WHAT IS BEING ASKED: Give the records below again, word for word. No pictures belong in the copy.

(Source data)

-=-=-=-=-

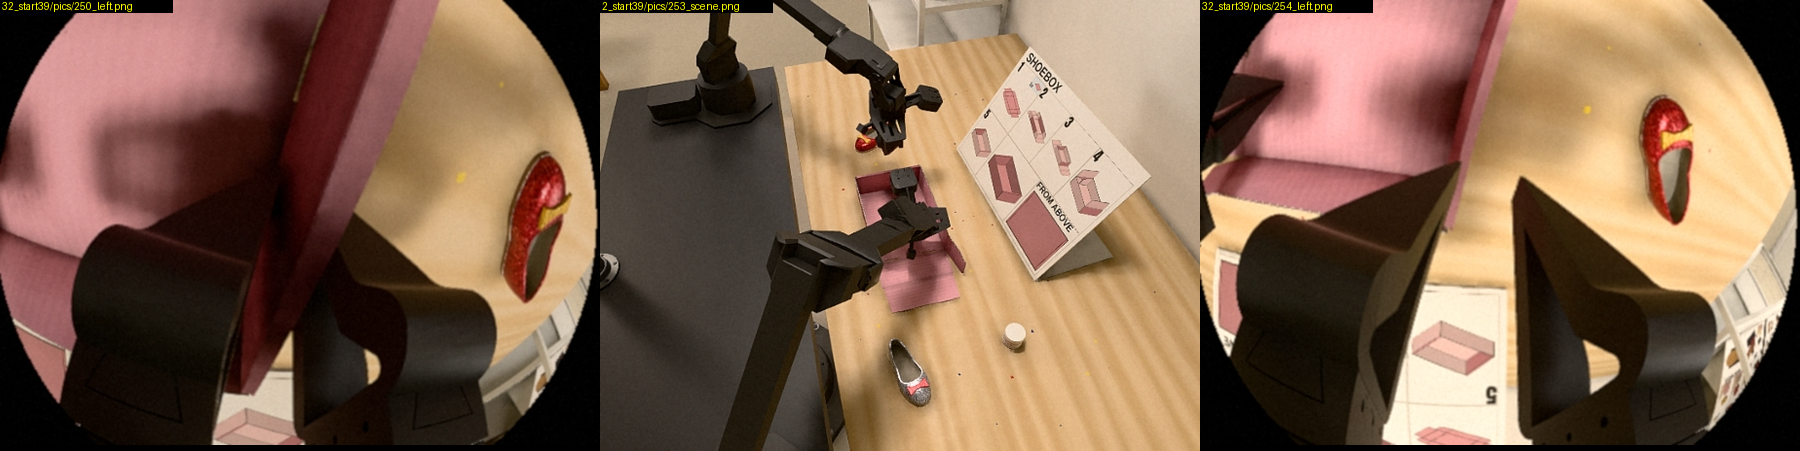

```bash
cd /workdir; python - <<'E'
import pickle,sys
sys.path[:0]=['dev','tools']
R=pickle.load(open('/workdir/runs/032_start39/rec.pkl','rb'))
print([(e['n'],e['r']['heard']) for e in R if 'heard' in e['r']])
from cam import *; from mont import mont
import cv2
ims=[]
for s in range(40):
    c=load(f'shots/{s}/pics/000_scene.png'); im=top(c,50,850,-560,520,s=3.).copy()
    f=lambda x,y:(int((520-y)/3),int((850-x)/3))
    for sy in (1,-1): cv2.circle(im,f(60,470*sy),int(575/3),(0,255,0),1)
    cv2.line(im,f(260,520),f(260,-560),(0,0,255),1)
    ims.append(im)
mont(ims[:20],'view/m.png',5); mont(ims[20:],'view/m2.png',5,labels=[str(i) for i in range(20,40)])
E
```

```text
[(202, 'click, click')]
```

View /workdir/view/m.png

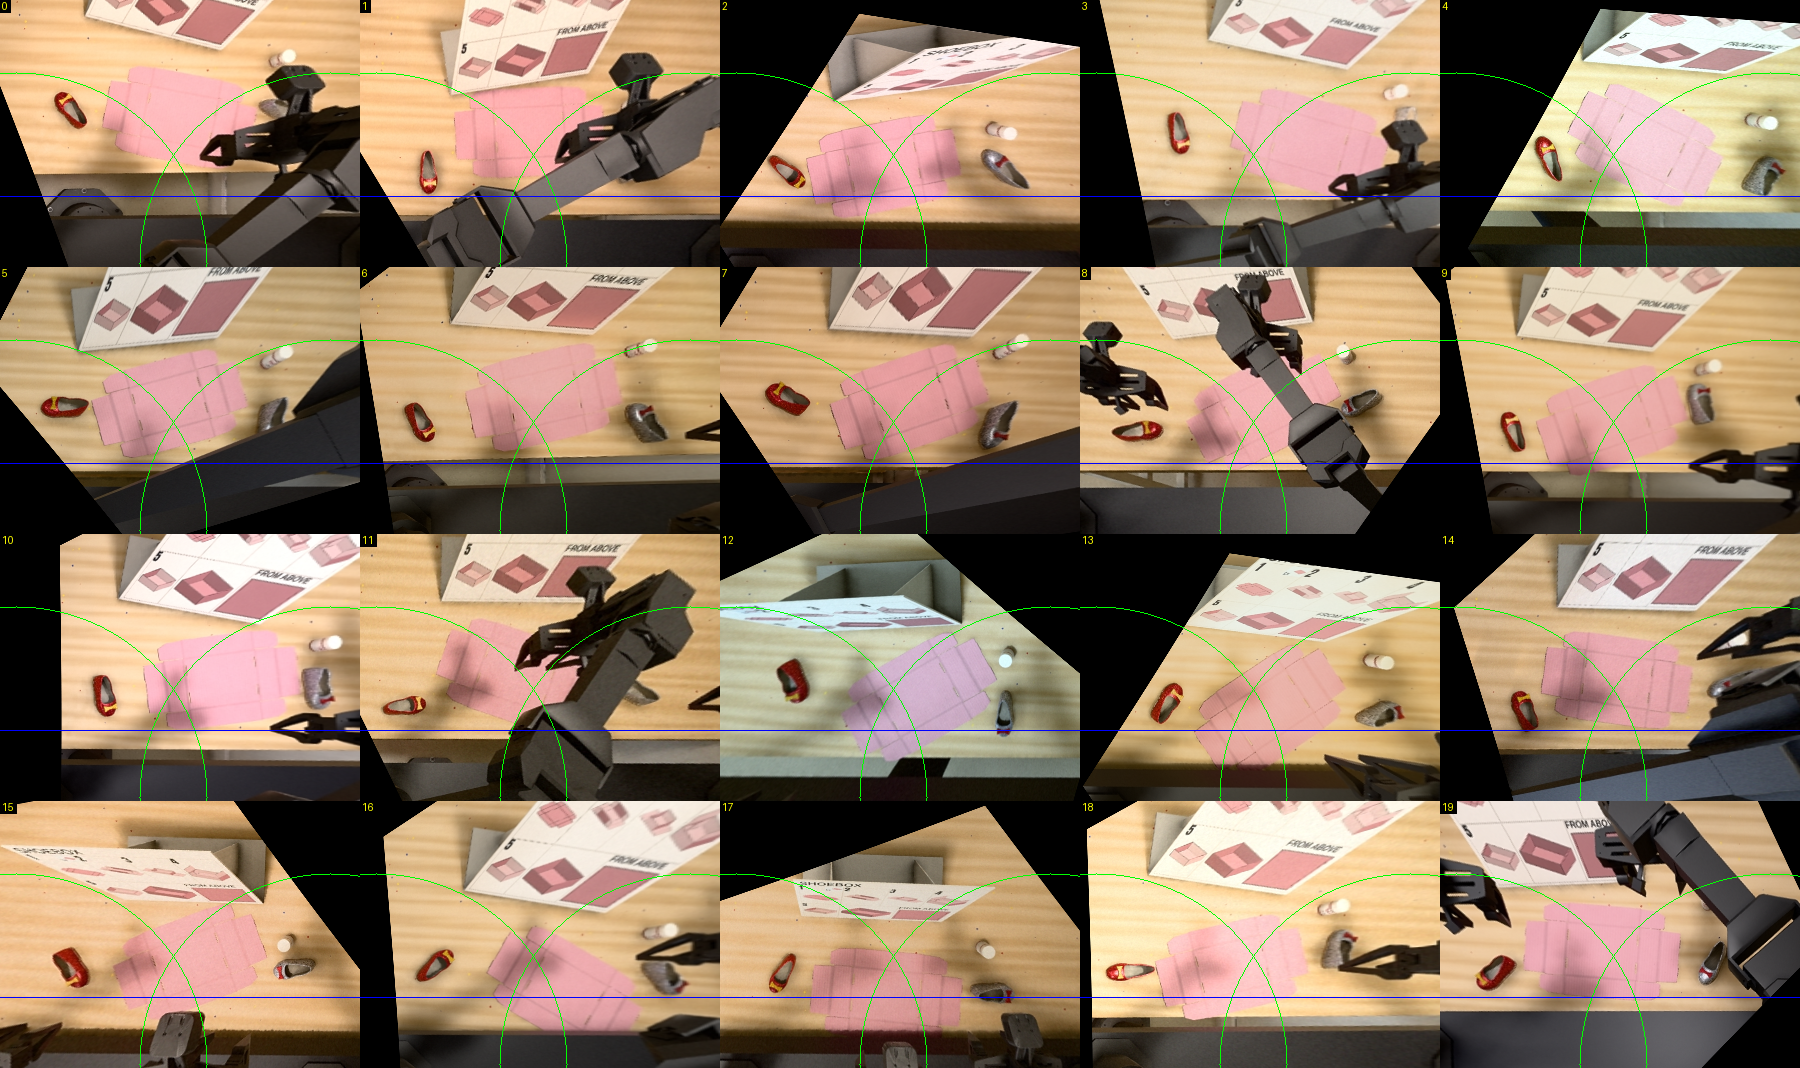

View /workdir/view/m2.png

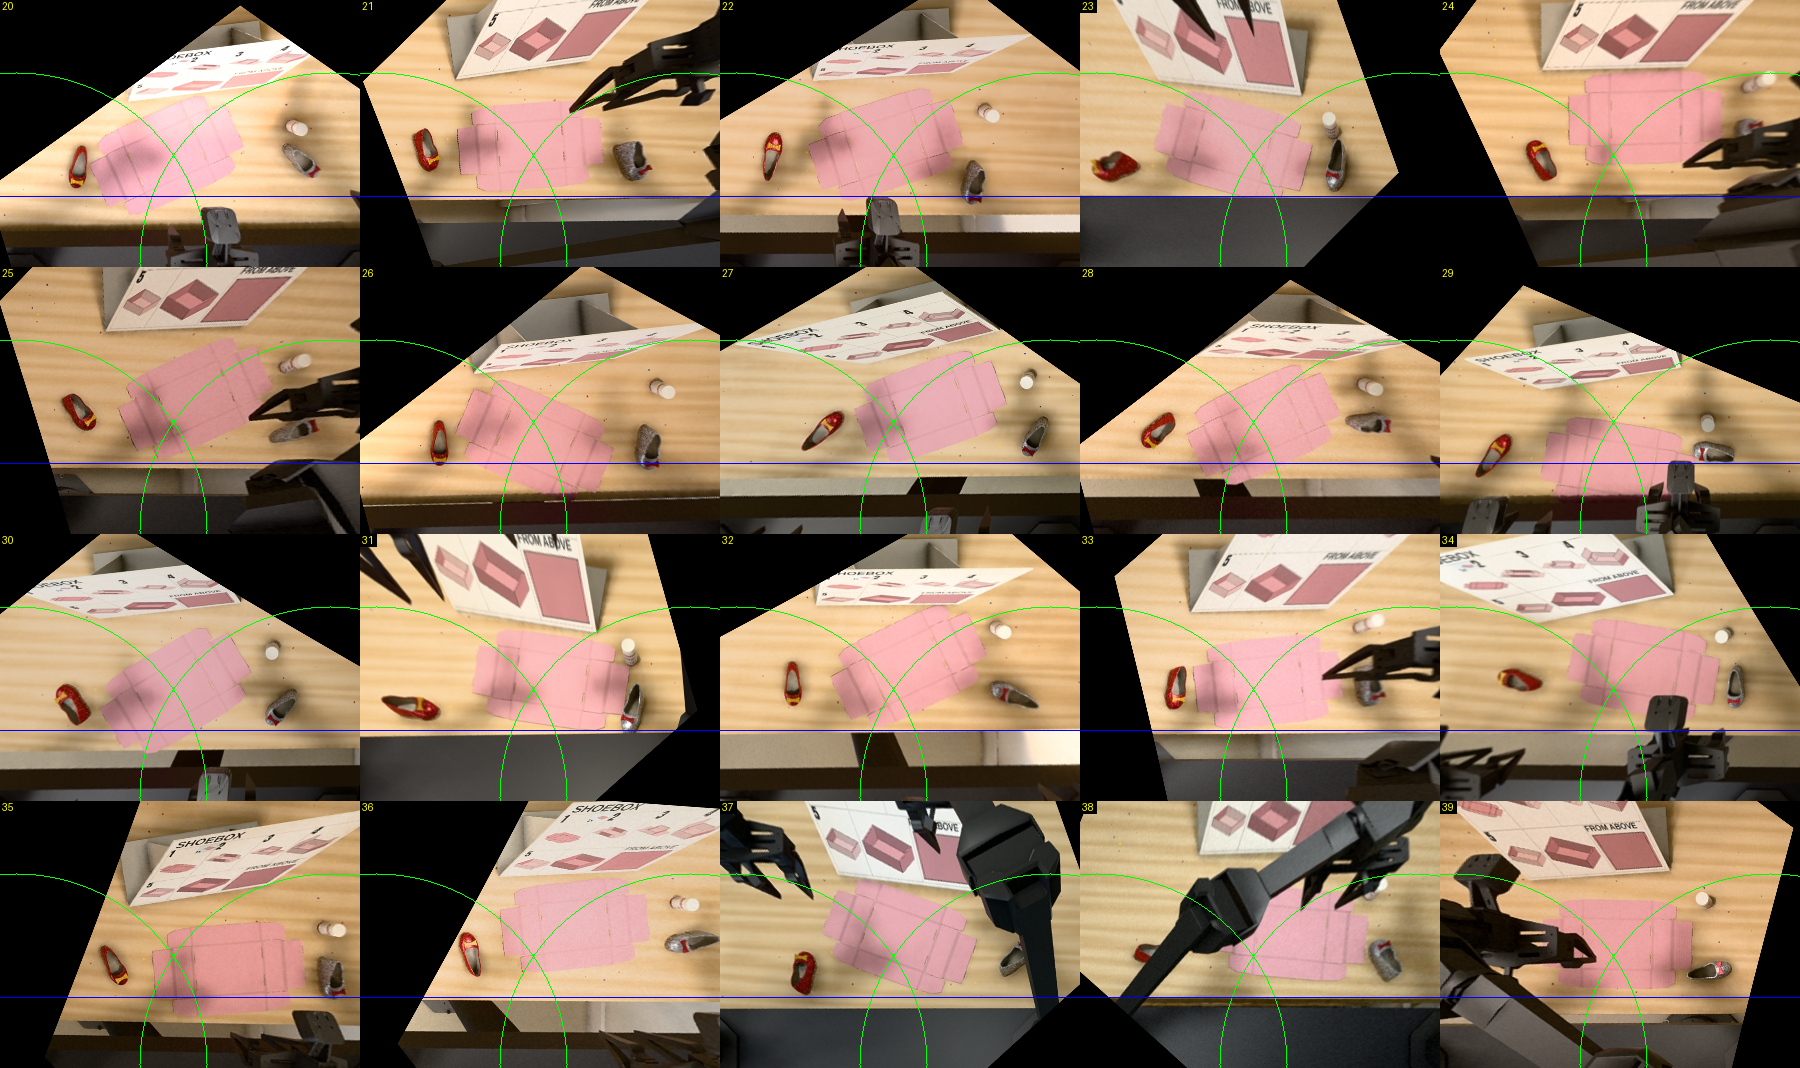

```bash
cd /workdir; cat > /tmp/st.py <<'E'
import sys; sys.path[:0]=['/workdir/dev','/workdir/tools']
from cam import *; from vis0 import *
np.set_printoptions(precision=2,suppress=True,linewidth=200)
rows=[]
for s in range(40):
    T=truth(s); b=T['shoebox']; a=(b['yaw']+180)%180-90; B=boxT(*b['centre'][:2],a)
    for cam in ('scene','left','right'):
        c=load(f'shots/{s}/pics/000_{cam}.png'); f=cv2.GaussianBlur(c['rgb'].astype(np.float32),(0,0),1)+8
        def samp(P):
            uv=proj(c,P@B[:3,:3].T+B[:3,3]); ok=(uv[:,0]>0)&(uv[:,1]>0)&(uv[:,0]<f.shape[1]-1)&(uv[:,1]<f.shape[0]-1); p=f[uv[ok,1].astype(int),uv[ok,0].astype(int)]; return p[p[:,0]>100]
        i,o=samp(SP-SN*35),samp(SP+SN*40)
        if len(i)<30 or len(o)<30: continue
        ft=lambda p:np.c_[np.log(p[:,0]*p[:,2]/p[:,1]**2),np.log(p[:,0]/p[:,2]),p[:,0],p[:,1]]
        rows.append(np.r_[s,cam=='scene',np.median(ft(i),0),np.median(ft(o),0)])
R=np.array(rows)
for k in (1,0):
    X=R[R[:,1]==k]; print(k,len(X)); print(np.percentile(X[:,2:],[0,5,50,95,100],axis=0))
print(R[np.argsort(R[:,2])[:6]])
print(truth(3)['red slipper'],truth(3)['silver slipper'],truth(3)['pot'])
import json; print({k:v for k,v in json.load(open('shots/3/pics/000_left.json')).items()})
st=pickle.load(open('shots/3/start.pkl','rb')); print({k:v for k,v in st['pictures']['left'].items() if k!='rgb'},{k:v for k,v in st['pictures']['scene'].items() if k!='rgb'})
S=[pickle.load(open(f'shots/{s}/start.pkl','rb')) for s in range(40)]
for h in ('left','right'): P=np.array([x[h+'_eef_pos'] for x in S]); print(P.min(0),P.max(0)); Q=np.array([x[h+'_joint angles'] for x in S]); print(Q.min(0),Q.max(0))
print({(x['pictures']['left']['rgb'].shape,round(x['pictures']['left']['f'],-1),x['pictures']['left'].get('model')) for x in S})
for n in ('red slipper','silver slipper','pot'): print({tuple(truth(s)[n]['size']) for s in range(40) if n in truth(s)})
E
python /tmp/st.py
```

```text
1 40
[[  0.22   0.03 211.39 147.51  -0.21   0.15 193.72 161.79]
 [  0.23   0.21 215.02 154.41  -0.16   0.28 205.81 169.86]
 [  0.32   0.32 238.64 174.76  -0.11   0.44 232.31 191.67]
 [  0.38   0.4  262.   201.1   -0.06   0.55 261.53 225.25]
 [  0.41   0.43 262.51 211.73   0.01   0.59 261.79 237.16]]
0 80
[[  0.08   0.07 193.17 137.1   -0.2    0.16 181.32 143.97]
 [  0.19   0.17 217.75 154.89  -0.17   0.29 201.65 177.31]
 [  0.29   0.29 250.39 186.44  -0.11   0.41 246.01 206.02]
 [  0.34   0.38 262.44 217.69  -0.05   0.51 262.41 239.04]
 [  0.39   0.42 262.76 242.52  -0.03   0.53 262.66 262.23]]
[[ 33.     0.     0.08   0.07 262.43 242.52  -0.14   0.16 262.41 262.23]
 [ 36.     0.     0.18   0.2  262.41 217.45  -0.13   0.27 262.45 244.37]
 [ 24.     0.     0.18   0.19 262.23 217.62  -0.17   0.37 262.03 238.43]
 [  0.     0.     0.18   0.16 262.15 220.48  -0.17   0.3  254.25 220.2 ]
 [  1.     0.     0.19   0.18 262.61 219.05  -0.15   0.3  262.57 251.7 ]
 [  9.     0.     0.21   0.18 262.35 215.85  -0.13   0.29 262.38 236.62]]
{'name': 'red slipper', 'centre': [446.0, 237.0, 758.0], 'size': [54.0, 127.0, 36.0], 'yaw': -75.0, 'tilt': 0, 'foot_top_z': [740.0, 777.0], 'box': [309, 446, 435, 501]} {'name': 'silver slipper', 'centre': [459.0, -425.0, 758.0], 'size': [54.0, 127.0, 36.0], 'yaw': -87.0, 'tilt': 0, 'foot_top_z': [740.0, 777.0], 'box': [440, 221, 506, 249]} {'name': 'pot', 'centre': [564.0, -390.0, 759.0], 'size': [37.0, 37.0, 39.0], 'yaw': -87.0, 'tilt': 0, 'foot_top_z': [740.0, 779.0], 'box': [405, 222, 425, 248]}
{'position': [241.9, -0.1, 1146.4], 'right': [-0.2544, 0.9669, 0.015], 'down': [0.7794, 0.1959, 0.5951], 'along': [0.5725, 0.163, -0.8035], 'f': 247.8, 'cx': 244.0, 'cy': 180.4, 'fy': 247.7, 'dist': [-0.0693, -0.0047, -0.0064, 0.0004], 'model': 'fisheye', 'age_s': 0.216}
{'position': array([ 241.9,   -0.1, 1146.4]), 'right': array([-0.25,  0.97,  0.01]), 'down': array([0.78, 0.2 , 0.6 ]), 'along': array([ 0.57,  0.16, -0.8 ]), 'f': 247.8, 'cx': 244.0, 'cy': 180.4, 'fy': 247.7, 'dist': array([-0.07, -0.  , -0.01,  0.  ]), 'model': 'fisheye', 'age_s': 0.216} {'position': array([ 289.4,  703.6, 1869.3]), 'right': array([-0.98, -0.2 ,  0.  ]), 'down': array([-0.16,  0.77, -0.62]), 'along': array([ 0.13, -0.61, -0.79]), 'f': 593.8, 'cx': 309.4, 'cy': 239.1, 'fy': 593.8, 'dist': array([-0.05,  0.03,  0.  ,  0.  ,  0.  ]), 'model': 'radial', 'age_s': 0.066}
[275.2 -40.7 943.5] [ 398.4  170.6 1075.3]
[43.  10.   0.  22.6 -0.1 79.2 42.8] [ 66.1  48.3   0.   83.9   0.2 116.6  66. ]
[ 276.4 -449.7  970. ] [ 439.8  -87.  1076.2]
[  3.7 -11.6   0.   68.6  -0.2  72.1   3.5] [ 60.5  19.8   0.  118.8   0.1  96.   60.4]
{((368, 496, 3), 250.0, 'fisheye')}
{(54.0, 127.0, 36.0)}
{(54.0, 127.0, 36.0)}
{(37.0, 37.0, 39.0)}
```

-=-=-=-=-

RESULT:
```bash
cd /workdir; python - <<'E'
import pickle,sys
sys.path[:0]=['dev','tools']
R=pickle.load(open('/workdir/runs/032_start39/rec.pkl','rb'))
print([(e['n'],e['r']['heard']) for e in R if 'heard' in e['r']])
from cam import *; from mont import mont
import cv2
ims=[]
for s in range(40):
    c=load(f'shots/{s}/pics/000_scene.png'); im=top(c,50,850,-560,520,s=3.).copy()
    f=lambda x,y:(int((520-y)/3),int((850-x)/3))
    for sy in (1,-1): cv2.circle(im,f(60,470*sy),int(575/3),(0,255,0),1)
    cv2.line(im,f(260,520),f(260,-560),(0,0,255),1)
    ims.append(im)
mont(ims[:20],'view/m.png',5); mont(ims[20:],'view/m2.png',5,labels=[str(i) for i in range(20,40)])
E
```

```text
[(202, 'click, click')]
```

View /workdir/view/m.png


View /workdir/view/m2.png


```bash
cd /workdir; cat > /tmp/st.py <<'E'
import sys; sys.path[:0]=['/workdir/dev','/workdir/tools']
from cam import *; from vis0 import *
np.set_printoptions(precision=2,suppress=True,linewidth=200)
rows=[]
for s in range(40):
    T=truth(s); b=T['shoebox']; a=(b['yaw']+180)%180-90; B=boxT(*b['centre'][:2],a)
    for cam in ('scene','left','right'):
        c=load(f'shots/{s}/pics/000_{cam}.png'); f=cv2.GaussianBlur(c['rgb'].astype(np.float32),(0,0),1)+8
        def samp(P):
            uv=proj(c,P@B[:3,:3].T+B[:3,3]); ok=(uv[:,0]>0)&(uv[:,1]>0)&(uv[:,0]<f.shape[1]-1)&(uv[:,1]<f.shape[0]-1); p=f[uv[ok,1].astype(int),uv[ok,0].astype(int)]; return p[p[:,0]>100]
        i,o=samp(SP-SN*35),samp(SP+SN*40)
        if len(i)<30 or len(o)<30: continue
        ft=lambda p:np.c_[np.log(p[:,0]*p[:,2]/p[:,1]**2),np.log(p[:,0]/p[:,2]),p[:,0],p[:,1]]
        rows.append(np.r_[s,cam=='scene',np.median(ft(i),0),np.median(ft(o),0)])
R=np.array(rows)
for k in (1,0):
    X=R[R[:,1]==k]; print(k,len(X)); print(np.percentile(X[:,2:],[0,5,50,95,100],axis=0))
print(R[np.argsort(R[:,2])[:6]])
print(truth(3)['red slipper'],truth(3)['silver slipper'],truth(3)['pot'])
import json; print({k:v for k,v in json.load(open('shots/3/pics/000_left.json')).items()})
st=pickle.load(open('shots/3/start.pkl','rb')); print({k:v for k,v in st['pictures']['left'].items() if k!='rgb'},{k:v for k,v in st['pictures']['scene'].items() if k!='rgb'})
S=[pickle.load(open(f'shots/{s}/start.pkl','rb')) for s in range(40)]
for h in ('left','right'): P=np.array([x[h+'_eef_pos'] for x in S]); print(P.min(0),P.max(0)); Q=np.array([x[h+'_joint angles'] for x in S]); print(Q.min(0),Q.max(0))
print({(x['pictures']['left']['rgb'].shape,round(x['pictures']['left']['f'],-1),x['pictures']['left'].get('model')) for x in S})
for n in ('red slipper','silver slipper','pot'): print({tuple(truth(s)[n]['size']) for s in range(40) if n in truth(s)})
E
python /tmp/st.py
```

```text
1 40
[[  0.22   0.03 211.39 147.51  -0.21   0.15 193.72 161.79]
 [  0.23   0.21 215.02 154.41  -0.16   0.28 205.81 169.86]
 [  0.32   0.32 238.64 174.76  -0.11   0.44 232.31 191.67]
 [  0.38   0.4  262.   201.1   -0.06   0.55 261.53 225.25]
 [  0.41   0.43 262.51 211.73   0.01   0.59 261.79 237.16]]
0 80
[[  0.08   0.07 193.17 137.1   -0.2    0.16 181.32 143.97]
 [  0.19   0.17 217.75 154.89  -0.17   0.29 201.65 177.31]
 [  0.29   0.29 250.39 186.44  -0.11   0.41 246.01 206.02]
 [  0.34   0.38 262.44 217.69  -0.05   0.51 262.41 239.04]
 [  0.39   0.42 262.76 242.52  -0.03   0.53 262.66 262.23]]
[[ 33.     0.     0.08   0.07 262.43 242.52  -0.14   0.16 262.41 262.23]
 [ 36.     0.     0.18   0.2  262.41 217.45  -0.13   0.27 262.45 244.37]
 [ 24.     0.     0.18   0.19 262.23 217.62  -0.17   0.37 262.03 238.43]
 [  0.     0.     0.18   0.16 262.15 220.48  -0.17   0.3  254.25 220.2 ]
 [  1.     0.     0.19   0.18 262.61 219.05  -0.15   0.3  262.57 251.7 ]
 [  9.     0.     0.21   0.18 262.35 215.85  -0.13   0.29 262.38 236.62]]
{'name': 'red slipper', 'centre': [446.0, 237.0, 758.0], 'size': [54.0, 127.0, 36.0], 'yaw': -75.0, 'tilt': 0, 'foot_top_z': [740.0, 777.0], 'box': [309, 446, 435, 501]} {'name': 'silver slipper', 'centre': [459.0, -425.0, 758.0], 'size': [54.0, 127.0, 36.0], 'yaw': -87.0, 'tilt': 0, 'foot_top_z': [740.0, 777.0], 'box': [440, 221, 506, 249]} {'name': 'pot', 'centre': [564.0, -390.0, 759.0], 'size': [37.0, 37.0, 39.0], 'yaw': -87.0, 'tilt': 0, 'foot_top_z': [740.0, 779.0], 'box': [405, 222, 425, 248]}
{'position': [241.9, -0.1, 1146.4], 'right': [-0.2544, 0.9669, 0.015], 'down': [0.7794, 0.1959, 0.5951], 'along': [0.5725, 0.163, -0.8035], 'f': 247.8, 'cx': 244.0, 'cy': 180.4, 'fy': 247.7, 'dist': [-0.0693, -0.0047, -0.0064, 0.0004], 'model': 'fisheye', 'age_s': 0.216}
{'position': array([ 241.9,   -0.1, 1146.4]), 'right': array([-0.25,  0.97,  0.01]), 'down': array([0.78, 0.2 , 0.6 ]), 'along': array([ 0.57,  0.16, -0.8 ]), 'f': 247.8, 'cx': 244.0, 'cy': 180.4, 'fy': 247.7, 'dist': array([-0.07, -0.  , -0.01,  0.  ]), 'model': 'fisheye', 'age_s': 0.216} {'position': array([ 289.4,  703.6, 1869.3]), 'right': array([-0.98, -0.2 ,  0.  ]), 'down': array([-0.16,  0.77, -0.62]), 'along': array([ 0.13, -0.61, -0.79]), 'f': 593.8, 'cx': 309.4, 'cy': 239.1, 'fy': 593.8, 'dist': array([-0.05,  0.03,  0.  ,  0.  ,  0.  ]), 'model': 'radial', 'age_s': 0.066}
[275.2 -40.7 943.5] [ 398.4  170.6 1075.3]
[43.  10.   0.  22.6 -0.1 79.2 42.8] [ 66.1  48.3   0.   83.9   0.2 116.6  66. ]
[ 276.4 -449.7  970. ] [ 439.8  -87.  1076.2]
[  3.7 -11.6   0.   68.6  -0.2  72.1   3.5] [ 60.5  19.8   0.  118.8   0.1  96.   60.4]
{((368, 496, 3), 250.0, 'fisheye')}
{(54.0, 127.0, 36.0)}
{(54.0, 127.0, 36.0)}
{(37.0, 37.0, 39.0)}
```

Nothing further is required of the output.